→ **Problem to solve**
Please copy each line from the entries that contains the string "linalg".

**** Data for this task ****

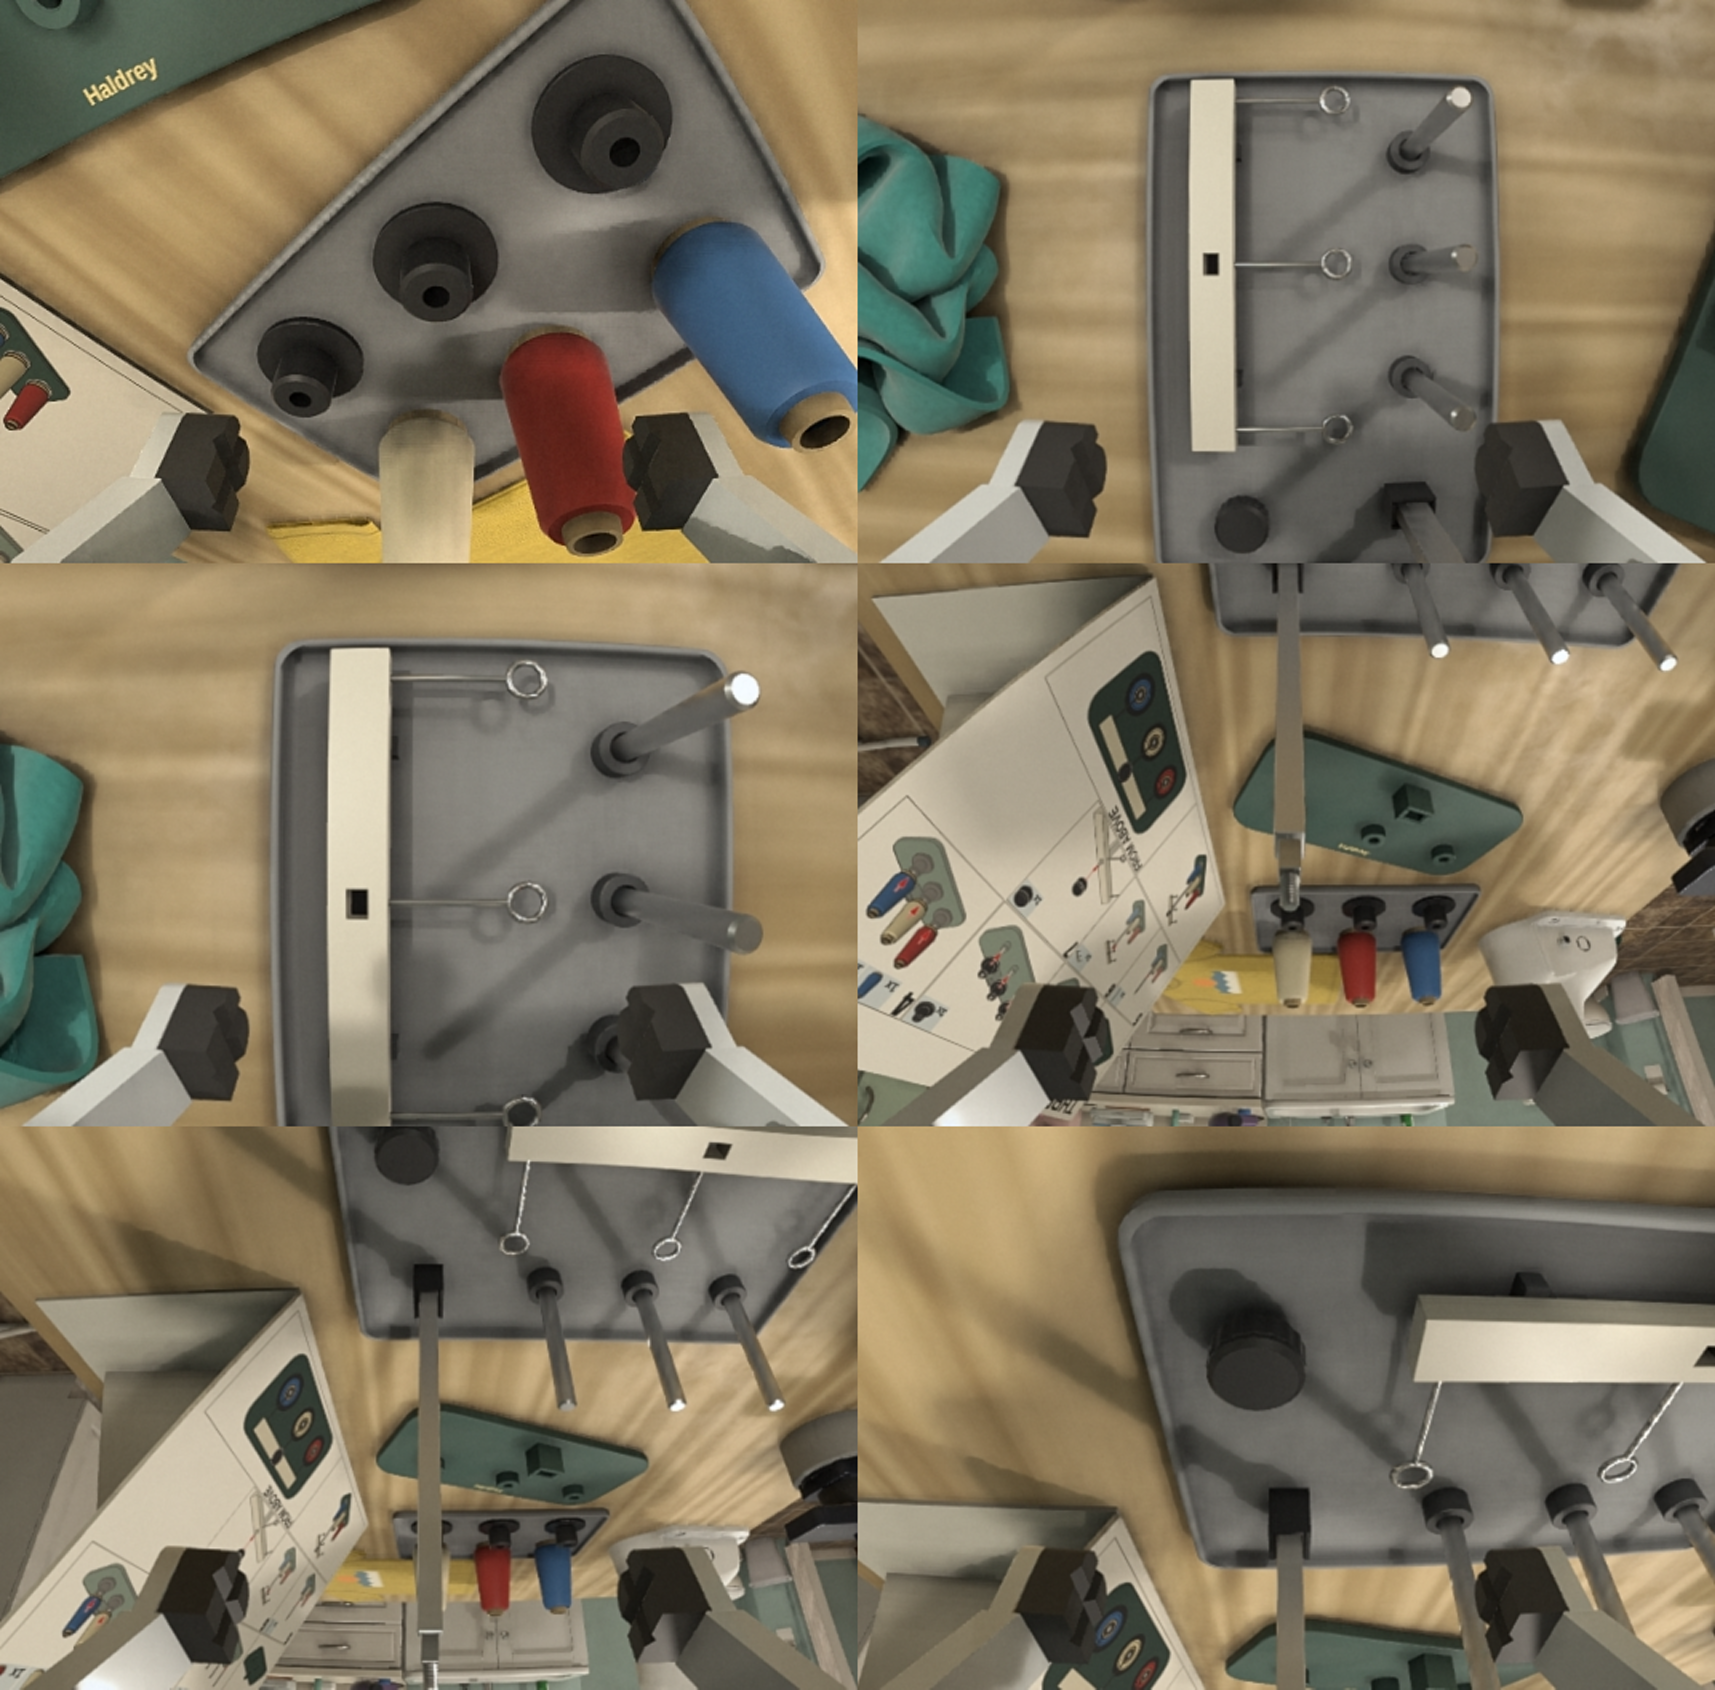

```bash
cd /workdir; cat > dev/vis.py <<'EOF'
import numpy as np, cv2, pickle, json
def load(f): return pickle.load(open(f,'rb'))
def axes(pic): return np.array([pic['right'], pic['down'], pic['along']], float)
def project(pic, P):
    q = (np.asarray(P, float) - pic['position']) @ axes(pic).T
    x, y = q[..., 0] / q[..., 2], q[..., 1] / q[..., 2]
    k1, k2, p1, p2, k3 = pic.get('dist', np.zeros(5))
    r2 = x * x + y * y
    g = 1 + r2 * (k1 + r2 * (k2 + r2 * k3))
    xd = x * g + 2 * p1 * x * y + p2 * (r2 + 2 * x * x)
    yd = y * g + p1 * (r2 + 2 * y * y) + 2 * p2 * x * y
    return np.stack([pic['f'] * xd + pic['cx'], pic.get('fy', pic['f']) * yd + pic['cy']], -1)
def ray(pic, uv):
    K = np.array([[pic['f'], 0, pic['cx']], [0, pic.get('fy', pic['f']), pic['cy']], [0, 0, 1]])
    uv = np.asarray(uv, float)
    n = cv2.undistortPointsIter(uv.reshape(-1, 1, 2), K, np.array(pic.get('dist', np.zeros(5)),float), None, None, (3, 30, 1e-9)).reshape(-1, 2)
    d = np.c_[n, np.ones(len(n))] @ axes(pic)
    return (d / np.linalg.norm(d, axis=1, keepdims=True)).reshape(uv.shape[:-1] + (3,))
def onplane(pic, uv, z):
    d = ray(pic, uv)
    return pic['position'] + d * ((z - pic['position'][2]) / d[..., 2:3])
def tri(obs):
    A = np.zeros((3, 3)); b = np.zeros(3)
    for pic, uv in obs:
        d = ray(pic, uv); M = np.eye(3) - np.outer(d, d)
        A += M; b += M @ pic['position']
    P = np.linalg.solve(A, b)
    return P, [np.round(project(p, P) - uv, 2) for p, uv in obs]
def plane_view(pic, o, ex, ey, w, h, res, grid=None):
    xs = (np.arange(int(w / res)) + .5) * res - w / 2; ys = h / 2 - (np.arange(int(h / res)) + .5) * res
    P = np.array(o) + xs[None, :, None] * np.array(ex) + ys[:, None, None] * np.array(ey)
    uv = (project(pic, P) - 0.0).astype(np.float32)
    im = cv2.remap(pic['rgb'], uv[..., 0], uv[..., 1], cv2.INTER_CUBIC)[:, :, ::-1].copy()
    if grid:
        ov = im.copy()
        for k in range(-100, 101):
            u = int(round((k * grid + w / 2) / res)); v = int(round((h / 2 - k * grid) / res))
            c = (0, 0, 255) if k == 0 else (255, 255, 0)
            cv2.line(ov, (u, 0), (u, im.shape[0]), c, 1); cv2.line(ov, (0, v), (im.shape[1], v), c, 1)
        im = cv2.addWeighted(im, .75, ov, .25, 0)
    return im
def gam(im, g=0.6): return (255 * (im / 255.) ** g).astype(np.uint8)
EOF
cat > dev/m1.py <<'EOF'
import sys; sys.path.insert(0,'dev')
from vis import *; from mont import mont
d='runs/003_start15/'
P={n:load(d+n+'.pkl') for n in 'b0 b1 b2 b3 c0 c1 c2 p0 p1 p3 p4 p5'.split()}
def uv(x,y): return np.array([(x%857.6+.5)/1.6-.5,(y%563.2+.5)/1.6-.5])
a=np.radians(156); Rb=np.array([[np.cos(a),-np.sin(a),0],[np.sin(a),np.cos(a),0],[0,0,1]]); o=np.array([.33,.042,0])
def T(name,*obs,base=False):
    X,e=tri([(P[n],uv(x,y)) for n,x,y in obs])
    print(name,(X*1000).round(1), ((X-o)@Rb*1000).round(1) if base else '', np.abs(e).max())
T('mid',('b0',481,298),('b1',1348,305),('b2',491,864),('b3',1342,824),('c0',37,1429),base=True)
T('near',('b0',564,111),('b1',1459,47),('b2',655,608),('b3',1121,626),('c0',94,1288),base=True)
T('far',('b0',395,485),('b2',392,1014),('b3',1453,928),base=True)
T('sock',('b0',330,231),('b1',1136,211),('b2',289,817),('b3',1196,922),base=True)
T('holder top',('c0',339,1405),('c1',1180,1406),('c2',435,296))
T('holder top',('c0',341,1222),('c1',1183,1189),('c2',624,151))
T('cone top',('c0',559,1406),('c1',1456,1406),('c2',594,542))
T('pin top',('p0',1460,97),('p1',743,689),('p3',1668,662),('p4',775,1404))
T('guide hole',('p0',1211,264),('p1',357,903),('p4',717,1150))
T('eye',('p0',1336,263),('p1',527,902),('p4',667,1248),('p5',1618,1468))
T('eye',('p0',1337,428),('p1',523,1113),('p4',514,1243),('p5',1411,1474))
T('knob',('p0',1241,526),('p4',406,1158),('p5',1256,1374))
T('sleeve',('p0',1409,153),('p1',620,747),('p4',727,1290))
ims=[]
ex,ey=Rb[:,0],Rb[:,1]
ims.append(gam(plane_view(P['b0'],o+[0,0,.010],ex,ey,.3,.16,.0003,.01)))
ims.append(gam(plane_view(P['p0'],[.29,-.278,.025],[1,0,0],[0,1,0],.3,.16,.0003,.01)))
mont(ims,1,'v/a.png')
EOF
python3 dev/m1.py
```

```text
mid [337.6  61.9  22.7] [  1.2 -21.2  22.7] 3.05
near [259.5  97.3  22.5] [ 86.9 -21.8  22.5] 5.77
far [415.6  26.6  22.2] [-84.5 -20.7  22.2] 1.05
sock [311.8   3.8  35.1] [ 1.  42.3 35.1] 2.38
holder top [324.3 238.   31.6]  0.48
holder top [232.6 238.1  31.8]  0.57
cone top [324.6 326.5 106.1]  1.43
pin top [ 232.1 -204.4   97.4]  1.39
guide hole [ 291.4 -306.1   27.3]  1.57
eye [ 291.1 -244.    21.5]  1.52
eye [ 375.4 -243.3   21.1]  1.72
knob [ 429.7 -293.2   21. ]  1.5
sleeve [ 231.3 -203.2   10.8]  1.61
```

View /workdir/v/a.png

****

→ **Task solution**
    return (d / np.linalg.norm(d, axis=1, keepdims=True)).reshape(uv.shape[:-1] + (3,))
    P = np.linalg.solve(A, b)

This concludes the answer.